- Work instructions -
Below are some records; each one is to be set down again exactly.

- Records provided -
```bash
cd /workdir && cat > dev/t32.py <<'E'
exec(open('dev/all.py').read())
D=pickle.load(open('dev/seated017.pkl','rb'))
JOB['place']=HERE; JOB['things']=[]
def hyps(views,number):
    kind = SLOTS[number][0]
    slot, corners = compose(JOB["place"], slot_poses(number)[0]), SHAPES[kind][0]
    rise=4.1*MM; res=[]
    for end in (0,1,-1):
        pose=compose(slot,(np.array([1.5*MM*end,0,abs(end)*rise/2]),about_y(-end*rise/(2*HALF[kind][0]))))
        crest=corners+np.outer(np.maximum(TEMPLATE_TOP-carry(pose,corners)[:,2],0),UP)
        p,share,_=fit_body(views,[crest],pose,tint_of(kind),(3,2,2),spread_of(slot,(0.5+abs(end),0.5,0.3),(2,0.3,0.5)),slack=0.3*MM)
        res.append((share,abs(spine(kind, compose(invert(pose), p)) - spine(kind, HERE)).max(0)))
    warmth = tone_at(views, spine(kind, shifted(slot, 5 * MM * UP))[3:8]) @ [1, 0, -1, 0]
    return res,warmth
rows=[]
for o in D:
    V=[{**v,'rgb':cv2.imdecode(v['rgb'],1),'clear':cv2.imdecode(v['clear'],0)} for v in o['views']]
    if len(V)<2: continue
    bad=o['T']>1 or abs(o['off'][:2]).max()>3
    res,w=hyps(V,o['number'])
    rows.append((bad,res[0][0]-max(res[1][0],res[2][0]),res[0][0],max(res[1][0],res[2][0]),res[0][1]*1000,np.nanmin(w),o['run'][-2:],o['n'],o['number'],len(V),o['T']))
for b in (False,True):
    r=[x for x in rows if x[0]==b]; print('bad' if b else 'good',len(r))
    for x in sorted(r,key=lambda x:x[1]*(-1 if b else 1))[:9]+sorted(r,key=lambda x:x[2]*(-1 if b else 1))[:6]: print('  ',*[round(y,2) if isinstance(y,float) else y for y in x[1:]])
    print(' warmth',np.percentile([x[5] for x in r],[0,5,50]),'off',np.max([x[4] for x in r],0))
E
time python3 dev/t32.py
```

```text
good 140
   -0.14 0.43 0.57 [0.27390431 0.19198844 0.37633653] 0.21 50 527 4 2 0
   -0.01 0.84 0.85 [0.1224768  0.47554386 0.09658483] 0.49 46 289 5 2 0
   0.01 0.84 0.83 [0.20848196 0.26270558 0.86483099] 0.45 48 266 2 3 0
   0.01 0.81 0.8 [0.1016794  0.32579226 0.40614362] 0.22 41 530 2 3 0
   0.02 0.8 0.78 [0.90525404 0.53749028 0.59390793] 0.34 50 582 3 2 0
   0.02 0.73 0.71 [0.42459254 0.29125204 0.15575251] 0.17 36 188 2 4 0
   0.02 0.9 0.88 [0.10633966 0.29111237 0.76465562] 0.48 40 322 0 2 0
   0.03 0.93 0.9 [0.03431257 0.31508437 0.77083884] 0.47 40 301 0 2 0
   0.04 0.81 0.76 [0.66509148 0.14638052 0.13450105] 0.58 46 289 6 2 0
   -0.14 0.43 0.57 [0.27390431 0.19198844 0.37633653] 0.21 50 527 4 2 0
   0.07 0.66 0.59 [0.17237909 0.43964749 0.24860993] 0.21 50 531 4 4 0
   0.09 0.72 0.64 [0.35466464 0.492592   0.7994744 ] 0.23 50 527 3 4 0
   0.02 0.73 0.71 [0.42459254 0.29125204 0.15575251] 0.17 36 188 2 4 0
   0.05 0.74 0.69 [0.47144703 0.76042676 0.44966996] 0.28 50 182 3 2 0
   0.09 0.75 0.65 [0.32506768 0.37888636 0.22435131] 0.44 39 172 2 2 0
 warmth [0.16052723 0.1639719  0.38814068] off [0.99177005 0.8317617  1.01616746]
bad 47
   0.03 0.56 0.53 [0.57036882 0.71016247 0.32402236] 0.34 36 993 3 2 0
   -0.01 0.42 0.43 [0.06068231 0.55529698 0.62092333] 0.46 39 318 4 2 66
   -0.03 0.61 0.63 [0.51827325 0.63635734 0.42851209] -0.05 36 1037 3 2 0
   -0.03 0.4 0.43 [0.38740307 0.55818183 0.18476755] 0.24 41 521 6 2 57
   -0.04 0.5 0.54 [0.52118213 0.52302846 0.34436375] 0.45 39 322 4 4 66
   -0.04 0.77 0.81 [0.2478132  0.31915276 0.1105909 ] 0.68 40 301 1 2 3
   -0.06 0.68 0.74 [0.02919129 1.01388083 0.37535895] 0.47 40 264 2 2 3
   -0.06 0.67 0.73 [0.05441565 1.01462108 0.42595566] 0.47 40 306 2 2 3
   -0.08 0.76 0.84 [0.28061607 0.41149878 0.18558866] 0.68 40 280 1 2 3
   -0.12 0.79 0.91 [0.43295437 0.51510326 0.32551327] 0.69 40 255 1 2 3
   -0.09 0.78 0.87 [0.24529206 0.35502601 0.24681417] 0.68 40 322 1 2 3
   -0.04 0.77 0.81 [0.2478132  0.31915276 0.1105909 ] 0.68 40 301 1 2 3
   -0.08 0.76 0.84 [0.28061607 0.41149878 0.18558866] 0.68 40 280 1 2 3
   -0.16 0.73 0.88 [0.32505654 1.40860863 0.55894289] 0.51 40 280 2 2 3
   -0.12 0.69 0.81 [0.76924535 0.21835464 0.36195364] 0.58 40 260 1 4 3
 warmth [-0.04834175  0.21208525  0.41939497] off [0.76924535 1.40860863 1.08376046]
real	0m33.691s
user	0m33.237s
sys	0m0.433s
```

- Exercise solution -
```bash
cd /workdir && cat > dev/t32.py <<'E'
exec(open('dev/all.py').read())
D=pickle.load(open('dev/seated017.pkl','rb'))
JOB['place']=HERE; JOB['things']=[]
def hyps(views,number):
    kind = SLOTS[number][0]
    slot, corners = compose(JOB["place"], slot_poses(number)[0]), SHAPES[kind][0]
    rise=4.1*MM; res=[]
    for end in (0,1,-1):
        pose=compose(slot,(np.array([1.5*MM*end,0,abs(end)*rise/2]),about_y(-end*rise/(2*HALF[kind][0]))))
        crest=corners+np.outer(np.maximum(TEMPLATE_TOP-carry(pose,corners)[:,2],0),UP)
        p,share,_=fit_body(views,[crest],pose,tint_of(kind),(3,2,2),spread_of(slot,(0.5+abs(end),0.5,0.3),(2,0.3,0.5)),slack=0.3*MM)
        res.append((share,abs(spine(kind, compose(invert(pose), p)) - spine(kind, HERE)).max(0)))
    warmth = tone_at(views, spine(kind, shifted(slot, 5 * MM * UP))[3:8]) @ [1, 0, -1, 0]
    return res,warmth
rows=[]
for o in D:
    V=[{**v,'rgb':cv2.imdecode(v['rgb'],1),'clear':cv2.imdecode(v['clear'],0)} for v in o['views']]
    if len(V)<2: continue
    bad=o['T']>1 or abs(o['off'][:2]).max()>3
    res,w=hyps(V,o['number'])
    rows.append((bad,res[0][0]-max(res[1][0],res[2][0]),res[0][0],max(res[1][0],res[2][0]),res[0][1]*1000,np.nanmin(w),o['run'][-2:],o['n'],o['number'],len(V),o['T']))
for b in (False,True):
    r=[x for x in rows if x[0]==b]; print('bad' if b else 'good',len(r))
    for x in sorted(r,key=lambda x:x[1]*(-1 if b else 1))[:9]+sorted(r,key=lambda x:x[2]*(-1 if b else 1))[:6]: print('  ',*[round(y,2) if isinstance(y,float) else y for y in x[1:]])
    print(' warmth',np.percentile([x[5] for x in r],[0,5,50]),'off',np.max([x[4] for x in r],0))
E
time python3 dev/t32.py
```

```text
good 140
   -0.14 0.43 0.57 [0.27390431 0.19198844 0.37633653] 0.21 50 527 4 2 0
   -0.01 0.84 0.85 [0.1224768  0.47554386 0.09658483] 0.49 46 289 5 2 0
   0.01 0.84 0.83 [0.20848196 0.26270558 0.86483099] 0.45 48 266 2 3 0
   0.01 0.81 0.8 [0.1016794  0.32579226 0.40614362] 0.22 41 530 2 3 0
   0.02 0.8 0.78 [0.90525404 0.53749028 0.59390793] 0.34 50 582 3 2 0
   0.02 0.73 0.71 [0.42459254 0.29125204 0.15575251] 0.17 36 188 2 4 0
   0.02 0.9 0.88 [0.10633966 0.29111237 0.76465562] 0.48 40 322 0 2 0
   0.03 0.93 0.9 [0.03431257 0.31508437 0.77083884] 0.47 40 301 0 2 0
   0.04 0.81 0.76 [0.66509148 0.14638052 0.13450105] 0.58 46 289 6 2 0
   -0.14 0.43 0.57 [0.27390431 0.19198844 0.37633653] 0.21 50 527 4 2 0
   0.07 0.66 0.59 [0.17237909 0.43964749 0.24860993] 0.21 50 531 4 4 0
   0.09 0.72 0.64 [0.35466464 0.492592   0.7994744 ] 0.23 50 527 3 4 0
   0.02 0.73 0.71 [0.42459254 0.29125204 0.15575251] 0.17 36 188 2 4 0
   0.05 0.74 0.69 [0.47144703 0.76042676 0.44966996] 0.28 50 182 3 2 0
   0.09 0.75 0.65 [0.32506768 0.37888636 0.22435131] 0.44 39 172 2 2 0
 warmth [0.16052723 0.1639719  0.38814068] off [0.99177005 0.8317617  1.01616746]
bad 47
   0.03 0.56 0.53 [0.57036882 0.71016247 0.32402236] 0.34 36 993 3 2 0
   -0.01 0.42 0.43 [0.06068231 0.55529698 0.62092333] 0.46 39 318 4 2 66
   -0.03 0.61 0.63 [0.51827325 0.63635734 0.42851209] -0.05 36 1037 3 2 0
   -0.03 0.4 0.43 [0.38740307 0.55818183 0.18476755] 0.24 41 521 6 2 57
   -0.04 0.5 0.54 [0.52118213 0.52302846 0.34436375] 0.45 39 322 4 4 66
   -0.04 0.77 0.81 [0.2478132  0.31915276 0.1105909 ] 0.68 40 301 1 2 3
   -0.06 0.68 0.74 [0.02919129 1.01388083 0.37535895] 0.47 40 264 2 2 3
   -0.06 0.67 0.73 [0.05441565 1.01462108 0.42595566] 0.47 40 306 2 2 3
   -0.08 0.76 0.84 [0.28061607 0.41149878 0.18558866] 0.68 40 280 1 2 3
   -0.12 0.79 0.91 [0.43295437 0.51510326 0.32551327] 0.69 40 255 1 2 3
   -0.09 0.78 0.87 [0.24529206 0.35502601 0.24681417] 0.68 40 322 1 2 3
   -0.04 0.77 0.81 [0.2478132  0.31915276 0.1105909 ] 0.68 40 301 1 2 3
   -0.08 0.76 0.84 [0.28061607 0.41149878 0.18558866] 0.68 40 280 1 2 3
   -0.16 0.73 0.88 [0.32505654 1.40860863 0.55894289] 0.51 40 280 2 2 3
   -0.12 0.69 0.81 [0.76924535 0.21835464 0.36195364] 0.58 40 260 1 4 3
 warmth [-0.04834175  0.21208525  0.41939497] off [0.76924535 1.40860863 1.08376046]
real	0m33.691s
user	0m33.237s
sys	0m0.433s
```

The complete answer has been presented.